Двое из людей сошли с крыльца, зашли за карету и присели на подножку.
– Это левей! Как же, Мытищи вон где, а это вовсе в другой стороне.
Несколько людей присоединились к первым.
– Вишь, полыхает, – сказал один, – это, господа, в Москве пожар: либо в Сущевской, либо в Рогожской.
Никто не ответил на это замечание. И довольно долго все эти люди молча смотрели на далекое разгоравшееся пламя нового пожара.
Старик, графский камердинер (как его называли), Данило Терентьич подошел к толпе и крикнул Мишку.
– Ты чего не видал, шалава… Граф спросит, а никого нет; иди платье собери.
– Да я только за водой бежал, – сказал Мишка.
– А вы как думаете, Данило Терентьич, ведь это будто в Москве зарево? – сказал один из лакеев.
Данило Терентьич ничего не отвечал, и долго опять все молчали. Зарево расходилось и колыхалось дальше и дальше.
– Помилуй бог!.. ветер да сушь… – опять сказал голос.
– Глянь ко, как пошло. О господи! аж галки видно. Господи, помилуй нас грешных!
– Потушат небось.
– Кому тушить то? – послышался голос Данилы Терентьича, молчавшего до сих пор. Голос его был спокоен и медлителен. – Москва и есть, братцы, – сказал он, – она матушка белока… – Голос его оборвался, и он вдруг старчески всхлипнул. И как будто только этого ждали все, чтобы понять то значение, которое имело для них это видневшееся зарево. Послышались вздохи, слова молитвы и всхлипывание старого графского камердинера.


Камердинер, вернувшись, доложил графу, что горит Москва. Граф надел халат и вышел посмотреть. С ним вместе вышла и не раздевавшаяся еще Соня, и madame Schoss. Наташа и графиня одни оставались в комнате. (Пети не было больше с семейством; он пошел вперед с своим полком, шедшим к Троице.)

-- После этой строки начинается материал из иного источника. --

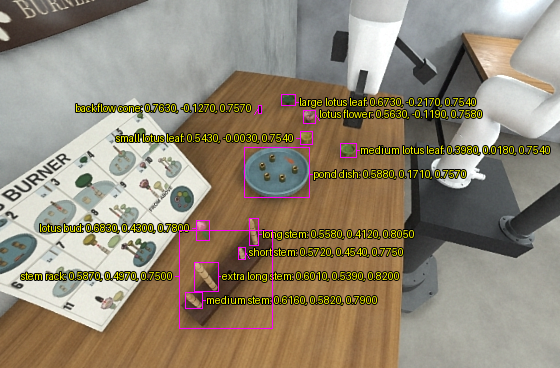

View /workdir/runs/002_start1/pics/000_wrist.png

Графиня заплакала, услыхавши весть о пожаре Москвы. Наташа, бледная, с остановившимися глазами, сидевшая под образами на лавке (на том самом месте, на которое она села приехавши), не обратила никакого внимания на слова отца. Она прислушивалась к неумолкаемому стону адъютанта, слышному через три дома.
– Ах, какой ужас! – сказала, со двора возвративись, иззябшая и испуганная Соня. – Я думаю, вся Москва сгорит, ужасное зарево! Наташа, посмотри теперь, отсюда из окошка видно, – сказала она сестре, видимо, желая чем нибудь развлечь ее. Но Наташа посмотрела на нее, как бы не понимая того, что у ней спрашивали, и опять уставилась глазами в угол печи. Наташа находилась в этом состоянии столбняка с нынешнего утра, с того самого времени, как Соня, к удивлению и досаде графини, непонятно для чего, нашла нужным объявить Наташе о ране князя Андрея и о его присутствии с ними в поезде. Графиня рассердилась на Соню, как она редко сердилась. Соня плакала и просила прощенья и теперь, как бы стараясь загладить свою вину, не переставая ухаживала за сестрой.
– Посмотри, Наташа, как ужасно горит, – сказала Соня.
– Что горит? – спросила Наташа. – Ах, да, Москва.
И как бы для того, чтобы не обидеть Сони отказом и отделаться от нее, она подвинула голову к окну, поглядела так, что, очевидно, не могла ничего видеть, и опять села в свое прежнее положение.
– Да ты не видела?
– Нет, право, я видела, – умоляющим о спокойствии голосом сказала она.
И графине и Соне понятно было, что Москва, пожар Москвы, что бы то ни было, конечно, не могло иметь значения для Наташи.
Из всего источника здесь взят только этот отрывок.